Simulated Author's Rebuttal

2 responses · 0 unresolved

We thank the referee for the constructive and detailed report. The comments correctly identify that our screening step is mean-focused and that the theoretical bounds require care with post-selection effects. We address each point below and will revise the manuscript accordingly.

read point-by-point responses

Referee: [§2] §2 (screening step): The Lasso objective min_β ||1 − Rβ||₂² + λ||β||₁ selects assets solely according to their contribution to matching a target mean vector. Because the subsequent mean-variance problem depends on both the mean vector and the full covariance matrix, the selected support need not contain the assets that are most valuable for the efficient frontier. When covariances are dense or the MV-optimal weights are not sparse in the mean-weighted sense, the post-screening MV estimator can inherit both an incomplete feasible set and selection bias. The paper should supply a concrete bound or counter-example clarifying when the mean-only screening still yields near-optimal MV performance.

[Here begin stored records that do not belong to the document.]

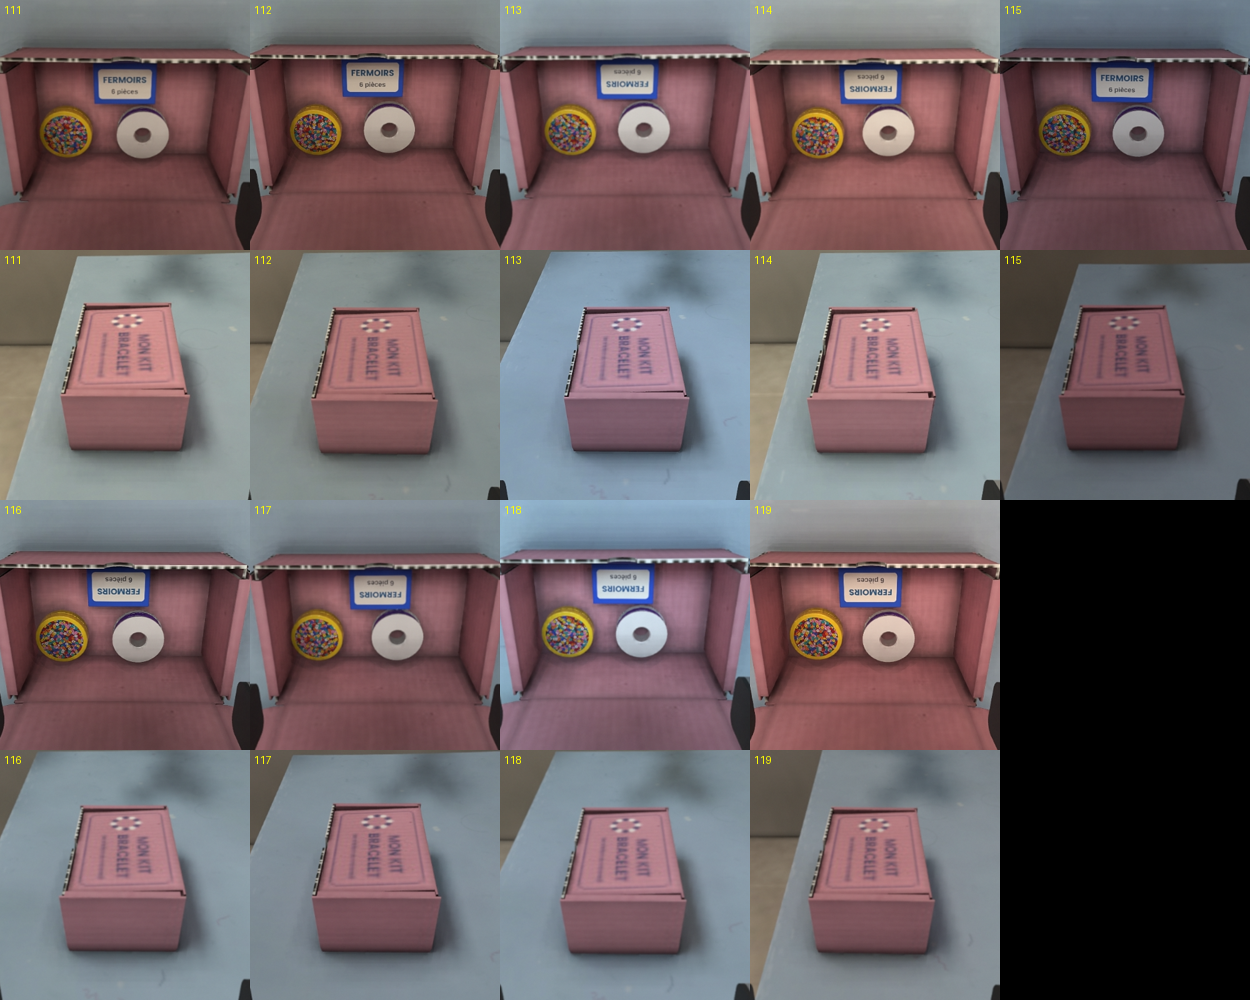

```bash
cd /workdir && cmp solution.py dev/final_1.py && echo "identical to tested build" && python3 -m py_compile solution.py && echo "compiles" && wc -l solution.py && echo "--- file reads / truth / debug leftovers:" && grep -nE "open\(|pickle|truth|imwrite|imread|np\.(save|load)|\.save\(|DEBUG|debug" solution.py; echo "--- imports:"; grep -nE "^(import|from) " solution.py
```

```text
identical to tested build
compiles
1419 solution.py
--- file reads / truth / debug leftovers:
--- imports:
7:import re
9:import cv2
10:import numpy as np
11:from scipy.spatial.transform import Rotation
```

Authors: We agree that the screening criterion is driven by the mean vector and does not explicitly optimize for the covariance structure. This choice is motivated by the high-dimensional regime in which means are sparse while covariances may be dense; under such sparsity the assets with non-zero means dominate the location of the efficient frontier. Nevertheless, the referee's concern is valid. In the revision we will add a short subsection to §2 that (i) presents a simple counter-example with two zero-mean assets that are perfectly negatively correlated and therefore valuable for risk reduction, and (ii) derives an explicit excess-risk bound showing that the sub-optimality is controlled by the Lasso estimation error times the restricted eigenvalue of the selected covariance submatrix. These additions will clarify the regime in which PS² remains near-optimal. revision: yes
Referee: [§3] §3 (theoretical guarantees): The stated error bounds appear to combine standard Lasso consistency for the screening step with classical low-dimensional MV rates on the selected set. It is not clear how post-selection bias or the fact that screening ignores covariance structure is controlled in the final portfolio-error bound. If the selected set systematically omits high-Sharpe assets, the claimed rates may not hold uniformly; a revised proof sketch or additional assumption on the joint distribution of means and covariances is needed to make the guarantees load-bearing for the central claim.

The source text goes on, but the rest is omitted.